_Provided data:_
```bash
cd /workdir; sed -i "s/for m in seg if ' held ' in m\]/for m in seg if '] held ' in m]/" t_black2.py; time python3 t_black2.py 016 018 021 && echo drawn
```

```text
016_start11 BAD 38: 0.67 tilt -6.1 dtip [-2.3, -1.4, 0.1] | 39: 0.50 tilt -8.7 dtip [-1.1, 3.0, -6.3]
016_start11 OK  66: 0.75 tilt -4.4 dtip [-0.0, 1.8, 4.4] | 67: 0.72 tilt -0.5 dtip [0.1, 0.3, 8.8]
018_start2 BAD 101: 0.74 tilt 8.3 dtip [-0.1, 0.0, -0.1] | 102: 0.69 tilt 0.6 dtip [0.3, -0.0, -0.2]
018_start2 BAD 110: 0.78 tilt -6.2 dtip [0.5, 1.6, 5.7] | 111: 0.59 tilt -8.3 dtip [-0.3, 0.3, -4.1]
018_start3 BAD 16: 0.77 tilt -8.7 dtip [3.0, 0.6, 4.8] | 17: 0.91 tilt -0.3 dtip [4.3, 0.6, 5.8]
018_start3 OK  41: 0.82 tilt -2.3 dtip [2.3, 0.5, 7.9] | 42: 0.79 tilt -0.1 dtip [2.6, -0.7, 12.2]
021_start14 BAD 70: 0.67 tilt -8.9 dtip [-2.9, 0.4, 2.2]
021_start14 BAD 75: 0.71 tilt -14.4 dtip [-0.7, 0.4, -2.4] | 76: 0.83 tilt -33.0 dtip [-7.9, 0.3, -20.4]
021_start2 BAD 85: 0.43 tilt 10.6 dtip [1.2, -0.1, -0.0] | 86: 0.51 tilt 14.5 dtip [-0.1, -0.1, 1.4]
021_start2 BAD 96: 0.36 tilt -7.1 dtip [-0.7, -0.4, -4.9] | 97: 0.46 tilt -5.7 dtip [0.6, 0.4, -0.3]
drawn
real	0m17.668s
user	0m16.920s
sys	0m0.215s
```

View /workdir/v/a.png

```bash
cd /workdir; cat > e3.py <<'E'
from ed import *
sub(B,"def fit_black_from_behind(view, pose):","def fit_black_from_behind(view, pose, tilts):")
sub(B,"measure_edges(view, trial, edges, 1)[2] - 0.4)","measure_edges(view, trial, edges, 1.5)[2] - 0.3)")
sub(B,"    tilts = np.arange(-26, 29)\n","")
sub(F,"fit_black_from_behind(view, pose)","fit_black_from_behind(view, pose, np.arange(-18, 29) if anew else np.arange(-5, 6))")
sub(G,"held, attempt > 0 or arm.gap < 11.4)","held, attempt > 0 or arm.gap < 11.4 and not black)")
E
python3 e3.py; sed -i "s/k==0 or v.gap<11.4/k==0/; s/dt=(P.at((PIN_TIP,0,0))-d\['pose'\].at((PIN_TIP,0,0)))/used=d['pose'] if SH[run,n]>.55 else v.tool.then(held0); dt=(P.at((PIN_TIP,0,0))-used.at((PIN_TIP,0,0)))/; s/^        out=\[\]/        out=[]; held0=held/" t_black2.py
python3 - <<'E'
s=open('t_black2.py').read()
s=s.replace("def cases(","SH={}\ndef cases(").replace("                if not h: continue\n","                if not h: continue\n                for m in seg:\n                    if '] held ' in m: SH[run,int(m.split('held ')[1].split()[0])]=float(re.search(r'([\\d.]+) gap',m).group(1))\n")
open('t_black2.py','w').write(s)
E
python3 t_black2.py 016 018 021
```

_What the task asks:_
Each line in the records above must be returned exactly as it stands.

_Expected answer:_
```bash
cd /workdir; sed -i "s/for m in seg if ' held ' in m\]/for m in seg if '] held ' in m]/" t_black2.py; time python3 t_black2.py 016 018 021 && echo drawn
```

```text
016_start11 BAD 38: 0.67 tilt -6.1 dtip [-2.3, -1.4, 0.1] | 39: 0.50 tilt -8.7 dtip [-1.1, 3.0, -6.3]
016_start11 OK  66: 0.75 tilt -4.4 dtip [-0.0, 1.8, 4.4] | 67: 0.72 tilt -0.5 dtip [0.1, 0.3, 8.8]
018_start2 BAD 101: 0.74 tilt 8.3 dtip [-0.1, 0.0, -0.1] | 102: 0.69 tilt 0.6 dtip [0.3, -0.0, -0.2]
018_start2 BAD 110: 0.78 tilt -6.2 dtip [0.5, 1.6, 5.7] | 111: 0.59 tilt -8.3 dtip [-0.3, 0.3, -4.1]
018_start3 BAD 16: 0.77 tilt -8.7 dtip [3.0, 0.6, 4.8] | 17: 0.91 tilt -0.3 dtip [4.3, 0.6, 5.8]
018_start3 OK  41: 0.82 tilt -2.3 dtip [2.3, 0.5, 7.9] | 42: 0.79 tilt -0.1 dtip [2.6, -0.7, 12.2]
021_start14 BAD 70: 0.67 tilt -8.9 dtip [-2.9, 0.4, 2.2]
021_start14 BAD 75: 0.71 tilt -14.4 dtip [-0.7, 0.4, -2.4] | 76: 0.83 tilt -33.0 dtip [-7.9, 0.3, -20.4]
021_start2 BAD 85: 0.43 tilt 10.6 dtip [1.2, -0.1, -0.0] | 86: 0.51 tilt 14.5 dtip [-0.1, -0.1, 1.4]
021_start2 BAD 96: 0.36 tilt -7.1 dtip [-0.7, -0.4, -4.9] | 97: 0.46 tilt -5.7 dtip [0.6, 0.4, -0.3]
drawn
real	0m17.668s
user	0m16.920s
sys	0m0.215s
```

View /workdir/v/a.png

```bash
cd /workdir; cat > e3.py <<'E'
from ed import *
sub(B,"def fit_black_from_behind(view, pose):","def fit_black_from_behind(view, pose, tilts):")
sub(B,"measure_edges(view, trial, edges, 1)[2] - 0.4)","measure_edges(view, trial, edges, 1.5)[2] - 0.3)")
sub(B,"    tilts = np.arange(-26, 29)\n","")
sub(F,"fit_black_from_behind(view, pose)","fit_black_from_behind(view, pose, np.arange(-18, 29) if anew else np.arange(-5, 6))")
sub(G,"held, attempt > 0 or arm.gap < 11.4)","held, attempt > 0 or arm.gap < 11.4 and not black)")
E
python3 e3.py; sed -i "s/k==0 or v.gap<11.4/k==0/; s/dt=(P.at((PIN_TIP,0,0))-d\['pose'\].at((PIN_TIP,0,0)))/used=d['pose'] if SH[run,n]>.55 else v.tool.then(held0); dt=(P.at((PIN_TIP,0,0))-used.at((PIN_TIP,0,0)))/; s/^        out=\[\]/        out=[]; held0=held/" t_black2.py
python3 - <<'E'
s=open('t_black2.py').read()
s=s.replace("def cases(","SH={}\ndef cases(").replace("                if not h: continue\n","                if not h: continue\n                for m in seg:\n                    if '] held ' in m: SH[run,int(m.split('held ')[1].split()[0])]=float(re.search(r'([\\d.]+) gap',m).group(1))\n")
open('t_black2.py','w').write(s)
E
python3 t_black2.py 016 018 021
```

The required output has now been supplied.